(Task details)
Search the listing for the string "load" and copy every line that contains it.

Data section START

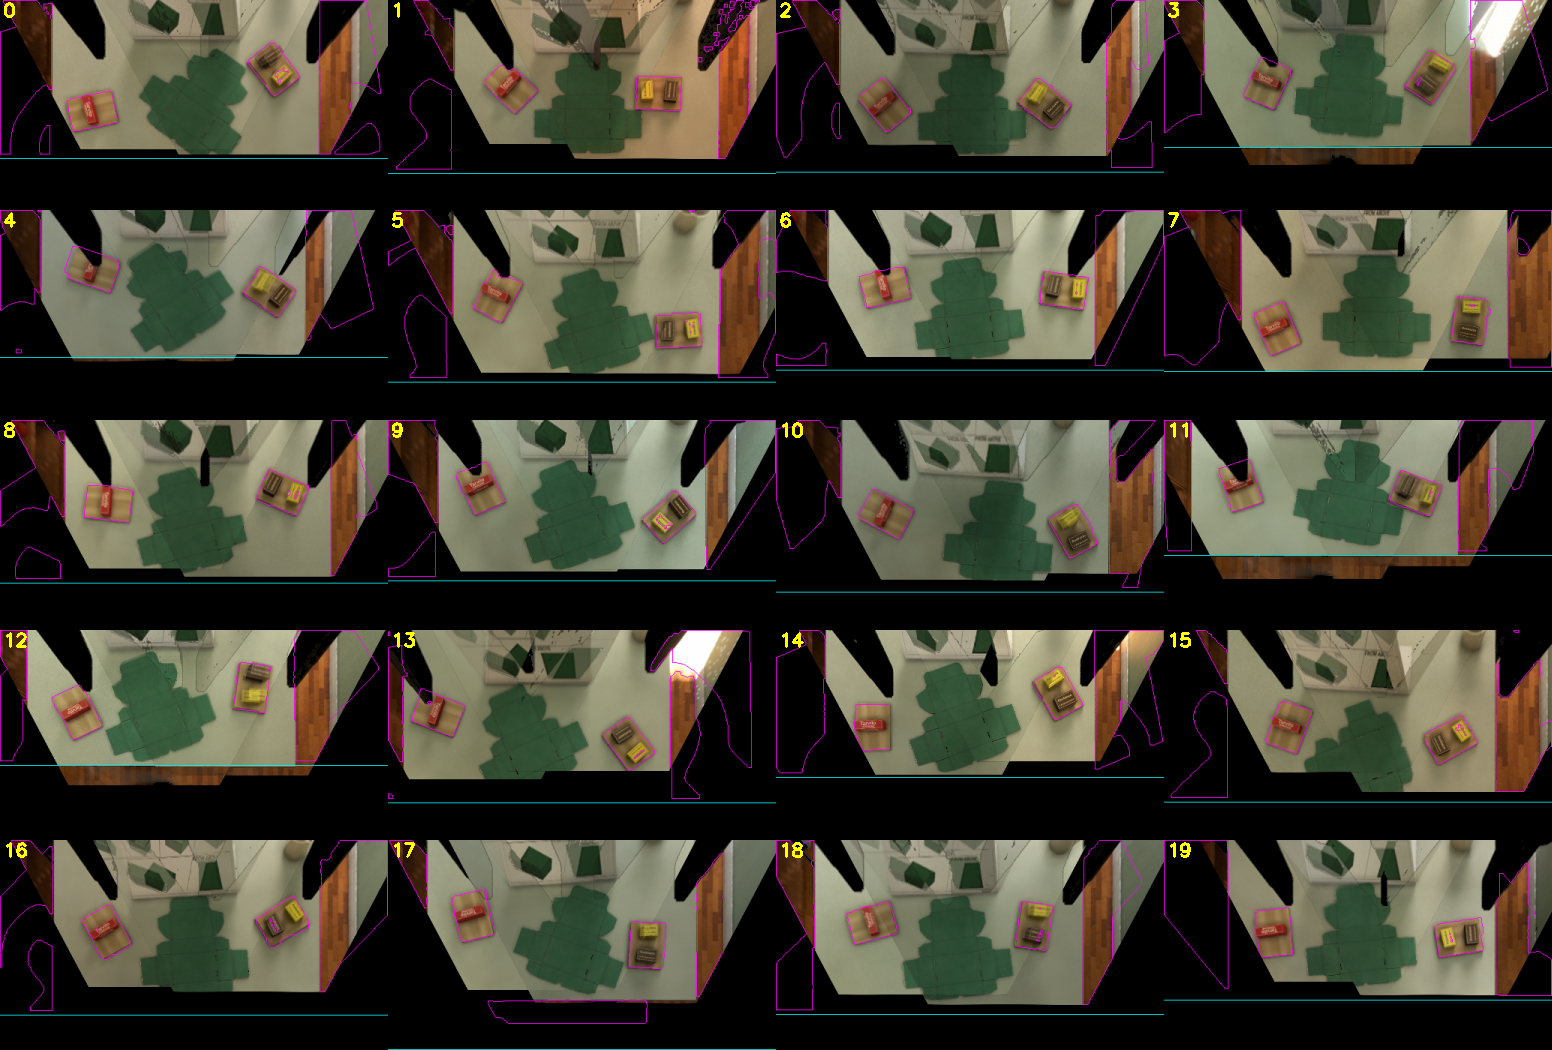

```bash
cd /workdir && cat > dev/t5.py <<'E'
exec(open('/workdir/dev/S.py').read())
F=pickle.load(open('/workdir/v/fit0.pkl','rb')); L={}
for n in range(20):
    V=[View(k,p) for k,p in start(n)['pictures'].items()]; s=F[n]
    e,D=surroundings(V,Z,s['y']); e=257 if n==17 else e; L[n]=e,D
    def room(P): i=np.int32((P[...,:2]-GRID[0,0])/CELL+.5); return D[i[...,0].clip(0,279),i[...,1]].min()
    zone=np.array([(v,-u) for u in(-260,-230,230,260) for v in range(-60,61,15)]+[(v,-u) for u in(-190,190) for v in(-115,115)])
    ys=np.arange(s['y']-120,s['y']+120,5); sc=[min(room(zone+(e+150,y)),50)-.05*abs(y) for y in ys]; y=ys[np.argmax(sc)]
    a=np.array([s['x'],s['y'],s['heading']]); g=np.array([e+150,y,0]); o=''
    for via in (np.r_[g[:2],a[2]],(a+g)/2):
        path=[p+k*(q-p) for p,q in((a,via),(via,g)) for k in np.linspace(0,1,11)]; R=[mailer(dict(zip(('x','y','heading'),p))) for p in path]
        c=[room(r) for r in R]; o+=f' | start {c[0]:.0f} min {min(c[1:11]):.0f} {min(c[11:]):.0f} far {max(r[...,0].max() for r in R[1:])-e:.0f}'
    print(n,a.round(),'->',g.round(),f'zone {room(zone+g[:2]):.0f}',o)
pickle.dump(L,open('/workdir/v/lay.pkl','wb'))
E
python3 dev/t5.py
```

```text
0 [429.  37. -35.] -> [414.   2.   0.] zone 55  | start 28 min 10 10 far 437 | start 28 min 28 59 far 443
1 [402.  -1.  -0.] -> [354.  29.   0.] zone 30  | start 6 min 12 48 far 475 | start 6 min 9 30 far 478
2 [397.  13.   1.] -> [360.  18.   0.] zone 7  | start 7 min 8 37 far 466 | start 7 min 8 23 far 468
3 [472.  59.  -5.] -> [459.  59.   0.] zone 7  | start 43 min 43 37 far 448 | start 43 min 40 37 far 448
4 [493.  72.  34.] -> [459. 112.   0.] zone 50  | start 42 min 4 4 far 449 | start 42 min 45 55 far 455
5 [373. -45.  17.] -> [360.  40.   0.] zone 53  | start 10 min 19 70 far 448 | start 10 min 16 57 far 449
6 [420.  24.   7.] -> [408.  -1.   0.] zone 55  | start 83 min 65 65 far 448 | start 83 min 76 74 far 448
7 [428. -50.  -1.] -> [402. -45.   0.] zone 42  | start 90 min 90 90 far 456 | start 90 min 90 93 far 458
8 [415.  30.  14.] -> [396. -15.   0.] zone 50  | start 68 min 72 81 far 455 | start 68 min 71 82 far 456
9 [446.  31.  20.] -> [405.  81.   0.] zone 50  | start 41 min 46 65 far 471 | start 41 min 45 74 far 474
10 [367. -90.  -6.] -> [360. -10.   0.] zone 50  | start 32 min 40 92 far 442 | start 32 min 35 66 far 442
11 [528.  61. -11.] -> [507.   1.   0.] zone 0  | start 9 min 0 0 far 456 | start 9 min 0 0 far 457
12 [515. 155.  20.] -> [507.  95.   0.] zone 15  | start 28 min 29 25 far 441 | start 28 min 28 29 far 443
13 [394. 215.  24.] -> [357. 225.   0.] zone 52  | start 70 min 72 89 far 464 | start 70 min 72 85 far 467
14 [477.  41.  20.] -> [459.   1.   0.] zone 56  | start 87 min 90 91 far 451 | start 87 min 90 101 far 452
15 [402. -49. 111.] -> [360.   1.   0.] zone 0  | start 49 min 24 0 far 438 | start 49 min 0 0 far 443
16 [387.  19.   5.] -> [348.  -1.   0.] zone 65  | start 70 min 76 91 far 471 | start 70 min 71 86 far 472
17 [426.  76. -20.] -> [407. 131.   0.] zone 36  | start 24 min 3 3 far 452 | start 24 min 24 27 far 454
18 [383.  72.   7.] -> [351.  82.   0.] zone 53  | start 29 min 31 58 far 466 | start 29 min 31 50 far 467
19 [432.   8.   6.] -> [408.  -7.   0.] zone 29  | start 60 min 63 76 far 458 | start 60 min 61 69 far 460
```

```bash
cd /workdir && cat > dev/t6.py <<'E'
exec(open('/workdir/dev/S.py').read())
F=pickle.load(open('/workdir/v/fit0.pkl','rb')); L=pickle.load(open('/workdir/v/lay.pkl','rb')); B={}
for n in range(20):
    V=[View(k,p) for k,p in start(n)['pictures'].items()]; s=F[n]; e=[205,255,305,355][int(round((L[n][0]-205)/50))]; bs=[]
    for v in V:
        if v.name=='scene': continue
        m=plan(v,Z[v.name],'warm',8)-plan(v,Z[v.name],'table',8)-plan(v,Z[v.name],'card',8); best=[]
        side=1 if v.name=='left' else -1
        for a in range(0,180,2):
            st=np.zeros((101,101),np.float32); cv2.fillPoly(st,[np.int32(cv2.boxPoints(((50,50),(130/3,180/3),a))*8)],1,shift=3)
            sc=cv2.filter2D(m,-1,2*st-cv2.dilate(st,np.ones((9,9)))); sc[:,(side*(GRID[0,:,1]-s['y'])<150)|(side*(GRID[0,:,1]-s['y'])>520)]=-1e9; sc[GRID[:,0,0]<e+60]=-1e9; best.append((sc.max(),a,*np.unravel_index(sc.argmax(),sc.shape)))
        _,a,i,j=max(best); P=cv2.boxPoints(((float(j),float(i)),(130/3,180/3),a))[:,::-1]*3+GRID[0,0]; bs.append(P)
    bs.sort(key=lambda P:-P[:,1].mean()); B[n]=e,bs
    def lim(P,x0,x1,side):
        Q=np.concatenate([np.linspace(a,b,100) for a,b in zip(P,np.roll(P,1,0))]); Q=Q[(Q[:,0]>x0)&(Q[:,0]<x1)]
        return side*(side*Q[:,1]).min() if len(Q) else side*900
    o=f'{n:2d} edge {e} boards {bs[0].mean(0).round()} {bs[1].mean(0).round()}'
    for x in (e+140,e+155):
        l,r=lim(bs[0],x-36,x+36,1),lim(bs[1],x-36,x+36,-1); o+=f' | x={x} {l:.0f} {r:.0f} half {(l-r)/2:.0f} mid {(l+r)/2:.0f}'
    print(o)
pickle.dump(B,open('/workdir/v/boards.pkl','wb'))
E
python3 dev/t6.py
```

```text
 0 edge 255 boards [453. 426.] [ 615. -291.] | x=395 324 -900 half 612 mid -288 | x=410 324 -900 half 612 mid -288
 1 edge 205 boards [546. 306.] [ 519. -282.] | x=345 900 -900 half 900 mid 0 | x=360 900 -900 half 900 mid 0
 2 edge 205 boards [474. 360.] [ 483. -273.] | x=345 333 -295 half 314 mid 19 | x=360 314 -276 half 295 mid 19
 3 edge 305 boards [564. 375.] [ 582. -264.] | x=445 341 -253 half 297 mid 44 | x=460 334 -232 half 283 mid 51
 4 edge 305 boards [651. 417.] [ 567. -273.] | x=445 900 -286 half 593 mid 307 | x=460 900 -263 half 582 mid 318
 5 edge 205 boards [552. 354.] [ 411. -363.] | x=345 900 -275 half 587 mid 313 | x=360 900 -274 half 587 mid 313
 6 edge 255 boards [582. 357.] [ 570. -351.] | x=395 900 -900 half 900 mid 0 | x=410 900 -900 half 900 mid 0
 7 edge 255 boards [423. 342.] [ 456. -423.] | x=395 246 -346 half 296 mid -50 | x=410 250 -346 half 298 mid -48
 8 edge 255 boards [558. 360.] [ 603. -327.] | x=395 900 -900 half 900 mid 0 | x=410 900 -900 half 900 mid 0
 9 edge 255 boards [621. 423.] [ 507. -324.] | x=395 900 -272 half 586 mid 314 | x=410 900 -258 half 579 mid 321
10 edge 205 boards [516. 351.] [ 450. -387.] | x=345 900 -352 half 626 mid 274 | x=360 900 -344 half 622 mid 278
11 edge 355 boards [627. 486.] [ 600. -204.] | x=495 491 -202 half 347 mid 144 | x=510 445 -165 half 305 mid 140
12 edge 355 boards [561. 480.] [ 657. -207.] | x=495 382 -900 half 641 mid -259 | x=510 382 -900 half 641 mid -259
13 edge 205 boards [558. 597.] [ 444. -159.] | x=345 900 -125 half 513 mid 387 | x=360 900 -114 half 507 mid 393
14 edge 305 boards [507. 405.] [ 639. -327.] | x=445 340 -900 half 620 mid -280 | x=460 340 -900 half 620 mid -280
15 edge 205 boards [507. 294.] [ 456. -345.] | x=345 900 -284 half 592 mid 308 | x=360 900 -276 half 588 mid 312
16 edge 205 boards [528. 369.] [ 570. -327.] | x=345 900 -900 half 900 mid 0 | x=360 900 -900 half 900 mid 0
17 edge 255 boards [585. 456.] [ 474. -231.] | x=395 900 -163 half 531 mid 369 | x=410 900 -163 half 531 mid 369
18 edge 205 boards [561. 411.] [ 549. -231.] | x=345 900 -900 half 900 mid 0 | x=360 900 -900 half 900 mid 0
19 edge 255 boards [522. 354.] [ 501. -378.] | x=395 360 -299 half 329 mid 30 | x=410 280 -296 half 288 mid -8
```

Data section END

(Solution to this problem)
F=pickle.load(open('/workdir/v/fit0.pkl','rb')); L={}
F=pickle.load(open('/workdir/v/fit0.pkl','rb')); L=pickle.load(open('/workdir/v/lay.pkl','rb')); B={}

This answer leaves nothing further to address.